To connect the allotted registers to the calling line, the MCU asked the interrogator-markers to identify all free paths from the subscriber to the central, "through" type, links and from the register to the links. This information was returned to the Route Choice Unit, which then identified those link circuits, which were available to both peripheral terminals, and selected the most suitable, according to predetermined rules chosen to make maximum use of the network. Its decision was signalled back to the MCU which then instructed the interrogator-markers to mark the chosen pair of paths, starting from the link out through the C, B and A stages to the subscriber, and then from the other side of the same link, through C, B and A-stages to the register.
The register then checked the connection to the subscriber and sent dial tone. Normally, the whole process took about one-fifth of a second, less than the time required for the subscriber to lift the handset to his ear. The MCU, having completed its immediate tasks for this call, was free to deal with other demands. It retained a record of the calling equipment number against the identity of the register and notes the stage, which had been reached in the progress of the call.
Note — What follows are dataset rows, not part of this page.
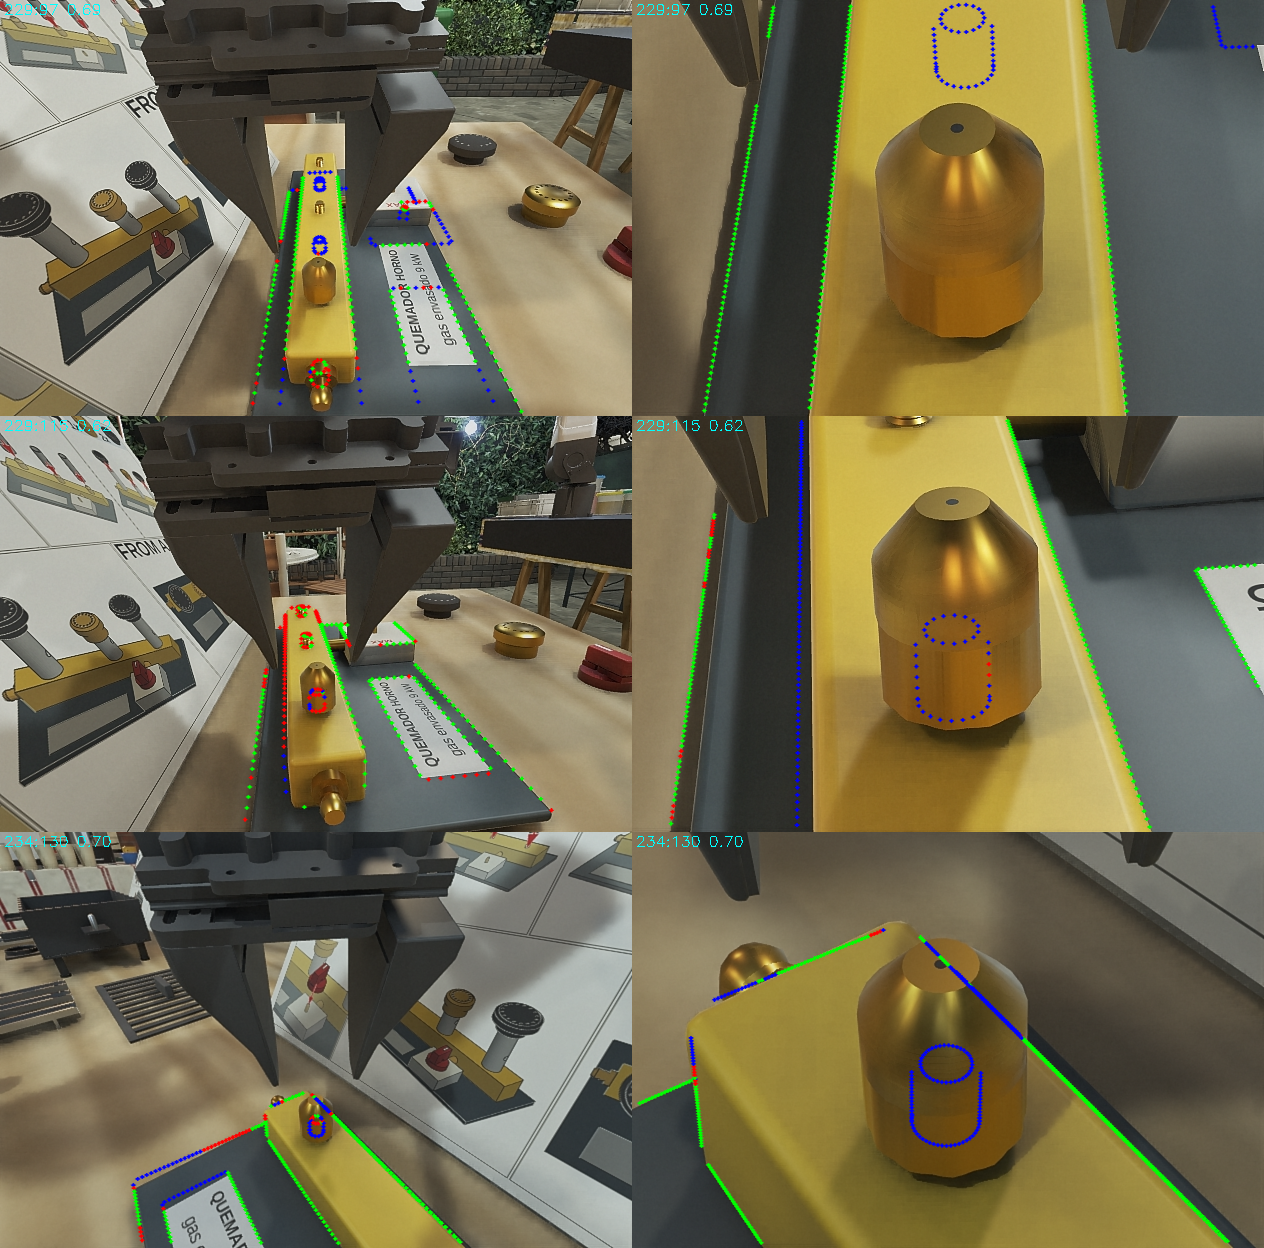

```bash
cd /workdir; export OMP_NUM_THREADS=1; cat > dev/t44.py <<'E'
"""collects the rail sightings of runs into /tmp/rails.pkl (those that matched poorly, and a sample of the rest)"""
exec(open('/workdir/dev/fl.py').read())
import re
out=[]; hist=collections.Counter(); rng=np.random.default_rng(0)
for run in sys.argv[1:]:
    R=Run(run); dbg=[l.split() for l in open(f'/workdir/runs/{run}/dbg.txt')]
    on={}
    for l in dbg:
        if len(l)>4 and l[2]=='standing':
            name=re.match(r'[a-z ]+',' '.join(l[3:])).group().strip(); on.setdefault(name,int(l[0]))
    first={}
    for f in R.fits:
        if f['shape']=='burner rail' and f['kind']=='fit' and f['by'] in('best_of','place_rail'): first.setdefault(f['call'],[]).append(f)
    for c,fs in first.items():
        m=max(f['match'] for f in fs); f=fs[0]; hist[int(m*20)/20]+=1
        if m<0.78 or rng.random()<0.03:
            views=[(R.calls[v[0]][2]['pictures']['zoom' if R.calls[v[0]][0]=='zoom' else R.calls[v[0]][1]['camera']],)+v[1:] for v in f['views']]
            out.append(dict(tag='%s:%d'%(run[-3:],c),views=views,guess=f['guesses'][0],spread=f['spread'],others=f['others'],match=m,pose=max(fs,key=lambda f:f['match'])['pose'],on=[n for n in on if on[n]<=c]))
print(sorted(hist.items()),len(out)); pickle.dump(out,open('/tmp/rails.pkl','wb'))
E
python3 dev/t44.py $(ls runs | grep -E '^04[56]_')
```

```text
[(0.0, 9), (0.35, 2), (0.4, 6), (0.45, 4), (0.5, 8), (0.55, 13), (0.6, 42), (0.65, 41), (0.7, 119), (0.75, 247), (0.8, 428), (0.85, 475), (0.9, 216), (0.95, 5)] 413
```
The subscriber dialled the required number and as each digit was received it was stored in electronic circuits within the register, which will call for the MCU after each digit and ask for instructions. Until sufficient digits have been received to determine the outgoing route from the exchange, the instruction will be "apply again after the next digit" and the MCU returned to serving other demands.
When sufficient digits had been received, the MCU would have been able to determine the required path through the exchange, the routing digits to be sent (if an outgoing call is indicated), and which of the received digits have to be repeated forward. It would advise the register accordingly and then set the paths necessary to allow the register to signal forward and finally extend the caller to the required number or junction.
On calls which terminated on the exchange a transmission bridge and supervisory circuit needed to be introduced within the switching network. This was done by employing a "bridge link" in the final connection. To allow metering on own-exchange calls these links also contain local call timing elements which pulse the P-wire in the desired "X" or "Y" phase at the appropriate times. "X" and "Y" phases were only required to support the metering for shared service subscribers, which has long since disappeared thankfully.
Similar procedures would be followed for any other type of call. In every case the MCU would decide, in accordance with its program instructions, what connection pattern was appropriate in the circumstances indicated and issue orders for setting the paths.
Within each MCU information was handled in a "two-out-of-five" code which enabled errors to be detected, and the output of the program store was duplicated to give additional protection.
The TXE 3 model gave satisfactory service and the experience gained from the model confirmed the validity of the basic design and led to the development of the TXE4.
There now was a hiatus before the development of TXE4 started. GEC made a takeover bid for AEI and this was accepted by the majority of shareholders. As a result of this TXE3 was "killed off" in favour of crossbar a decision that severely hindered the TXE program. The BPO found that it had gone from obsolete Strowger to obsolete Crossbar. It was after this that the BPO asked STC to develop TXE3 into TXE4 that the TXE program was resumed. There was a gap therefore of about 3–4 years in the TXE development and much of the expertise was lost, in fact none of the TXE3 team worked on TXE4, and it is a credit to STC that they managed to get TXE4 into service as quickly as they did.
The TXE4 was a cost reduced development of the TXE3 system and catered for up to 40,000 subscribers with over 5,000 erlangs of bothway traffic and was normally staffed by several Technical Officers (TO). This was developed purely by STC to a specification from the GPO. It was built at the STC Southgate factory in north London and used reed relays as the switching medium which proved reliable in service. Later a small amount of exchanges were also manufactured by Plessey and GEC. It had a programmable common control called the Main Control Unit (MCU) and each exchange had at least three MCUs for security and a maximum of twenty, but in theory could operate with just one. It had a unit called the Supervisory Processing Unit (SPU), which took control of the calls from information supplied to it by the MCU.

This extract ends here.